Concernant la discipline des réflexes primitifs, il est assez facile pour un professionnel de tester la présence résiduelle d’un réflexe chez l’adulte. Ce sont des ergothérapeutes américains qui ont les premiers, dans les années 1980, commencé à adapter pour les adultes les tests de présence des réflexes primitifs réalisés par les médecins sur les bébés. En général, l’évaluation de la persistance d’un réflexe chez l’adulte est graduée sur une échelle de cinq points, entre la présence pleine et entière d’un réflexe jusqu’à son intégration complète⁸.
Les réflexes primitifs pourraient être considérés comme des marqueurs de la présence de AN‑Beige chez un individu. Dans ce cas, tester leur présence chez un adulte permettrait d’évaluer facilement l’état du niveau AN‑Beige.
Quand les réflexes primitifs et AN‑Beige se réactivent plus tard dans la vie
En Spirale Dynamique, on considère que des vMèmes anciens peuvent être réactivés si les conditions de vie le rendent nécessaire.
De même, c’est le cas pour les réflexes primitifs. Lorsque l’on glisse sur une plaque de verglas par exemple, l’information du déséquilibre est envoyée par l’oreille interne et le réflexe de Moro s’active, combiné avec le réflexe d’agrippement. Les bras s’ouvrent comme pour aller rechercher quelque chose à quoi se raccrocher. Heureusement, il s’agit d’une action réflexe très rapide, car le mouvement conscient volontaire serait trop lent à mettre en œuvre dans une telle situation⁸.
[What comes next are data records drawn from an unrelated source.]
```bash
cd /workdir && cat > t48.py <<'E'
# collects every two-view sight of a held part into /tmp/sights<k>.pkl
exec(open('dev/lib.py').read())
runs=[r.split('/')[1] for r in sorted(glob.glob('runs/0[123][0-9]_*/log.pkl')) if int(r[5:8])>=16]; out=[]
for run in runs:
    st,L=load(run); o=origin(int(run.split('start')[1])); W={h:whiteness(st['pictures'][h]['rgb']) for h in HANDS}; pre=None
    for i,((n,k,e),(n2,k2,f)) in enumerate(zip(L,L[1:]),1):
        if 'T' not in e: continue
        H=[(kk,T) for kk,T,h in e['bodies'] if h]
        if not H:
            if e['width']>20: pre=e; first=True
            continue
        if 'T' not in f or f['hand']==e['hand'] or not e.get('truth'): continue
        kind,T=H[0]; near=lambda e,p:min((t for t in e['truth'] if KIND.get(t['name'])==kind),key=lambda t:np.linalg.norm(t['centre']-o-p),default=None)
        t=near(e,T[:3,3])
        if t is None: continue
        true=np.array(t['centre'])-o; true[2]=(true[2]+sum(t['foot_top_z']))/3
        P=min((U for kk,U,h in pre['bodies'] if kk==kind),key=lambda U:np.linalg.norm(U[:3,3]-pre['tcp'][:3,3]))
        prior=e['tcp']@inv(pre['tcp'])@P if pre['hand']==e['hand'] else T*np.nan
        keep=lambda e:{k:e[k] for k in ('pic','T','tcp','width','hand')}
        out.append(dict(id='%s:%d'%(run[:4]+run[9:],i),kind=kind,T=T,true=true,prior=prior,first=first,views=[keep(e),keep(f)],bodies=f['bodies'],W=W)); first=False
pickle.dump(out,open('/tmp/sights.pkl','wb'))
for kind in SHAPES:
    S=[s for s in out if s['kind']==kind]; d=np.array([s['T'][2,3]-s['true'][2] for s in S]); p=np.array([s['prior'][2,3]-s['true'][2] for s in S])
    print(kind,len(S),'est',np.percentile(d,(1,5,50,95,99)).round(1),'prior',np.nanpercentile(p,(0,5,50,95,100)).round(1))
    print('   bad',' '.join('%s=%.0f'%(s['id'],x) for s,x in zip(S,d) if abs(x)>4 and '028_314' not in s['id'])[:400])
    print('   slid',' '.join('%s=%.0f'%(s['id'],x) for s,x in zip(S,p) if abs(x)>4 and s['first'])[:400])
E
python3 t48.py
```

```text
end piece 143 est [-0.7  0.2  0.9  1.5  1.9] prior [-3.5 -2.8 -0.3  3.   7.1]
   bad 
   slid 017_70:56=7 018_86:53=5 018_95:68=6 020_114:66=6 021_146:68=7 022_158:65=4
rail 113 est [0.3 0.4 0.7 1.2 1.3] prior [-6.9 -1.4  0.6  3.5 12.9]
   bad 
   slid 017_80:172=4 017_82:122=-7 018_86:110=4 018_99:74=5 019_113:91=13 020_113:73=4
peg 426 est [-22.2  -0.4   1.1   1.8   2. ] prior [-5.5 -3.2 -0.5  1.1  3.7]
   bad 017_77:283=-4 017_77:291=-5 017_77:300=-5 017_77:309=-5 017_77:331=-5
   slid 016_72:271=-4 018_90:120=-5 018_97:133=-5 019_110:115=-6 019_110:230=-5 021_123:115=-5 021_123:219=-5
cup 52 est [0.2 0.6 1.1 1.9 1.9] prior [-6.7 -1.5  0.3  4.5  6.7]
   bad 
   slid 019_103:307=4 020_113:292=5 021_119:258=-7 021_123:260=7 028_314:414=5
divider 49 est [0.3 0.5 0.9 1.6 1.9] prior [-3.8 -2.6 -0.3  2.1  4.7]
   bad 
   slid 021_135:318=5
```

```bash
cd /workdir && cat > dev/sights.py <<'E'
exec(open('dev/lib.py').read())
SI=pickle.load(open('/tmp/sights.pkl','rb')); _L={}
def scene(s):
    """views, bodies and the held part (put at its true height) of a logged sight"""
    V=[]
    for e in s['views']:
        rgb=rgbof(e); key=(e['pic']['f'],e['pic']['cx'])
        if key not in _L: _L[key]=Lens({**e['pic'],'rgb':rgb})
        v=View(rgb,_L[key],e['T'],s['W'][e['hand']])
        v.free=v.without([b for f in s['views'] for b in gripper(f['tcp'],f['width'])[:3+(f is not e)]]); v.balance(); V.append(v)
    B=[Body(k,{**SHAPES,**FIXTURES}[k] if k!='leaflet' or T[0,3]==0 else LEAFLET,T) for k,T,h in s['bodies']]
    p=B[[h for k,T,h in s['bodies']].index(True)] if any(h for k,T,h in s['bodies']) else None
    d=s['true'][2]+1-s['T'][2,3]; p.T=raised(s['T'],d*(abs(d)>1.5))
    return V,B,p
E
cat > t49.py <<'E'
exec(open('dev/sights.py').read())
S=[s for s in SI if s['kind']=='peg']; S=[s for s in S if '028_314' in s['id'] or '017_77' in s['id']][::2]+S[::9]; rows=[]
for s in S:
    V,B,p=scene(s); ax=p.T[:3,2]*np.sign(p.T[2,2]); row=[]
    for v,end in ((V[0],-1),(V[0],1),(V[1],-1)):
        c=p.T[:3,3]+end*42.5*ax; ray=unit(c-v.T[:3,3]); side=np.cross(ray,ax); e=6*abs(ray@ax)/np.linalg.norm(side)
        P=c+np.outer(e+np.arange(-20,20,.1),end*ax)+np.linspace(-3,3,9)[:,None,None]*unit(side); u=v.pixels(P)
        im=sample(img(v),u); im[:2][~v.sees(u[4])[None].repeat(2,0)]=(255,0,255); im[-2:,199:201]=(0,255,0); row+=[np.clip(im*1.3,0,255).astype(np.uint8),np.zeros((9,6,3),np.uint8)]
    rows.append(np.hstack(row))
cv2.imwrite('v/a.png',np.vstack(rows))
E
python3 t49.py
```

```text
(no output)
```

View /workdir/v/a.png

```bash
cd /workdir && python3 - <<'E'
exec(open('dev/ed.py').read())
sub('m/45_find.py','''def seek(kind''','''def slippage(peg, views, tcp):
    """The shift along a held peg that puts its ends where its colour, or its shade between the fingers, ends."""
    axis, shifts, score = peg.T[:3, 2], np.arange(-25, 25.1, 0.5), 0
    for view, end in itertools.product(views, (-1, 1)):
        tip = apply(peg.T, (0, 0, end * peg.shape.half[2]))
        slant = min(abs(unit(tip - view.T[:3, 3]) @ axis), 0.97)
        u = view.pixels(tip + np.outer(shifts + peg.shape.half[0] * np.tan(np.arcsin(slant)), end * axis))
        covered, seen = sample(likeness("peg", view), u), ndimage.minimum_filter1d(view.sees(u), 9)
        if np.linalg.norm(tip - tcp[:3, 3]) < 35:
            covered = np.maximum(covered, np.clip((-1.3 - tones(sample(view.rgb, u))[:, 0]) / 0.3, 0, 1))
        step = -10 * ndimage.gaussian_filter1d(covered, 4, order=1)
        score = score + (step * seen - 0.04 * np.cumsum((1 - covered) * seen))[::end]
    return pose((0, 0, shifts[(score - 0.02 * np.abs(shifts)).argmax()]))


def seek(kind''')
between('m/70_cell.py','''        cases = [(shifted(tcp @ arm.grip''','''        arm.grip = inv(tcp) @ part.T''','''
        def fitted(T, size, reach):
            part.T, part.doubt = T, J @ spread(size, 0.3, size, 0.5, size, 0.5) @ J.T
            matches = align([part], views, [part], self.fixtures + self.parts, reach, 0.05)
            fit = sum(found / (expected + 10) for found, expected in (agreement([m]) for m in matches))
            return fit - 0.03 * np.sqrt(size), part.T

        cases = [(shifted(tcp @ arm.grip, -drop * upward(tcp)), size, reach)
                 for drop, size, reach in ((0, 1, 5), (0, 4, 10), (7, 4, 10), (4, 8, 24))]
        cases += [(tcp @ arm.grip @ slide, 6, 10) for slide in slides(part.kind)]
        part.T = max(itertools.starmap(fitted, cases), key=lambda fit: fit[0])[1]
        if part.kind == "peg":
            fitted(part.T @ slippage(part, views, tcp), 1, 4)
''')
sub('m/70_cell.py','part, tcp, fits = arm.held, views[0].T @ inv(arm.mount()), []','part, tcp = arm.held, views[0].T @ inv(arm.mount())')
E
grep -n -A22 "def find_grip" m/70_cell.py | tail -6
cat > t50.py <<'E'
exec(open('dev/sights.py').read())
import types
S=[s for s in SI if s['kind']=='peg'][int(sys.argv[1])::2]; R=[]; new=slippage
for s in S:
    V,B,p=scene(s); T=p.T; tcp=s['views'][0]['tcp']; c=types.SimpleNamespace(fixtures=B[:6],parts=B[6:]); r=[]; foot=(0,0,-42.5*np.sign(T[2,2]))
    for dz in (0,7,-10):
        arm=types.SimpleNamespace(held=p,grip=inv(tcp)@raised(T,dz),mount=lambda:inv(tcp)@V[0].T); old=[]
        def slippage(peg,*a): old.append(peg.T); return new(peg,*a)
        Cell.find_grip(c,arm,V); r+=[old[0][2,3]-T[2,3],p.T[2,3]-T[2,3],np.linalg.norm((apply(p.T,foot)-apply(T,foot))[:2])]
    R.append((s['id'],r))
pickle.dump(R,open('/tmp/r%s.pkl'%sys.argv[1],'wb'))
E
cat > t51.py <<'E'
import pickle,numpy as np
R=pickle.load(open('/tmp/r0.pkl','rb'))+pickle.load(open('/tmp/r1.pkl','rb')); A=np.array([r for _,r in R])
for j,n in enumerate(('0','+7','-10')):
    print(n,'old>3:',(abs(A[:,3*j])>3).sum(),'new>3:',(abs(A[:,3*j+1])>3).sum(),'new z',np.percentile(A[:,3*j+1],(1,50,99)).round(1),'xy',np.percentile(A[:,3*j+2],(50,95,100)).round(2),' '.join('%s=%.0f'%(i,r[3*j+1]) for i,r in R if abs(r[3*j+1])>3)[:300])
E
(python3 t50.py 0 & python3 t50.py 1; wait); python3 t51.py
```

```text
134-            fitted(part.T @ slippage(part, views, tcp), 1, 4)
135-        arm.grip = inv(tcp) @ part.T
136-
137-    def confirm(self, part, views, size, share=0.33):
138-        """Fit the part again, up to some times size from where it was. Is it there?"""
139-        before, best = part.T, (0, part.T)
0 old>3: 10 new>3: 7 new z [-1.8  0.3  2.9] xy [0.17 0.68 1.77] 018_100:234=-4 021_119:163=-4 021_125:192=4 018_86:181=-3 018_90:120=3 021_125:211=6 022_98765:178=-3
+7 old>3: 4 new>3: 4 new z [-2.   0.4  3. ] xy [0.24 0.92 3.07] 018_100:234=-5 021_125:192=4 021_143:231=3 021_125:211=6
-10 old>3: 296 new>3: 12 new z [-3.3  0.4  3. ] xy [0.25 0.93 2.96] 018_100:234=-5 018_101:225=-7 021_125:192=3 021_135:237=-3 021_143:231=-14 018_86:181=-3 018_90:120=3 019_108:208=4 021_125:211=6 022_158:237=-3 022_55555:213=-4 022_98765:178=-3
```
Parfois, un niveau d’existence en Spirale Dynamique se réactive de façon plus durable. Il est considéré que le niveau d’existence AN‑Beige peut réapparaître ultérieurement dans la vie, par exemple chez les personnes âgées atteintes de démence sénile de type Alzheimer.
Plusieurs études scientifiques¹⁰⁻¹¹⁻¹² montrent justement que certains réflexes primitifs, en particulier le réflexe paume-bouche, sont davantage présents chez les patients atteints de cette maladie, y compris à un stade précoce, deux ans avant son diagnostic¹⁰.
D’une manière plus générale, Fabien Chabreuil a fait l’hypothèse que les personnes âgées, vivant une période de vulnérabilité, réactiveraient certains vMèmes antérieurs, en particulier ceux s’inscrivant dans la thématique de sacrifice du soi. On peut imaginer que le vMème AN‑Beige serait également activé en cas de vulnérabilité ressentie sur la fin de vie, puisque ce vMème sert à assurer la sécurité et la survie.
Justement, une étude de 2006 menée à l’université de Maastricht auprès de quatre cent soixante-dix participants vieillissant normalement a montré que la prévalence, l’amplitude et la persistance de la plupart de neuf réflexes primitifs étudiés augmentaient, trois ans après leur première évaluation, sans lien avec un déclin cognitif.
Dans le modèle de la Spirale Dynamique, d’autres situations sont mentionnées comme pouvant réactiver AN‑Beige : « Des personnes vivant des situations extrêmes peuvent aussi revenir en arrière sur la Spirale Dynamique jusqu’au niveau AN‑Beige. Ce peut être le cas pour des soldats sur des champs de bataille, des réfugiés comme ceux du Darfour, voire des sans-abri après des années passées isolés dans la rue. Ces gens gardent des éléments des vMèmes qu’ils avaient vécus auparavant, mais la problématique de la survie passe alors pour eux au premier plan¹. »
Cindy Boiteau était enseignante d’art dramatique auprès d’enfants ressortissants étrangers ou réfugiés politiques. Ces enfants avaient pour la plupart des défis de concentration, d’apprentissage, de comportements et avec pour certains, des traumatismes liés à la guerre. Cette professeur a testé désespérément différentes techniques auprès d’eux (yoga, respiration, visualisation) sans arriver à restaurer leur sécurité affective. C’est en découvrant le Brain Gym et en leur faisant pratiquer des exercices d’intégration des réflexes qu’elle a vu de réels progrès chez ces enfants. Elle anime maintenant des formations sur la sécurité intérieure des enfants, basées sur l’intégration des réflexes de Moro et de paralysie par la peur³⁸.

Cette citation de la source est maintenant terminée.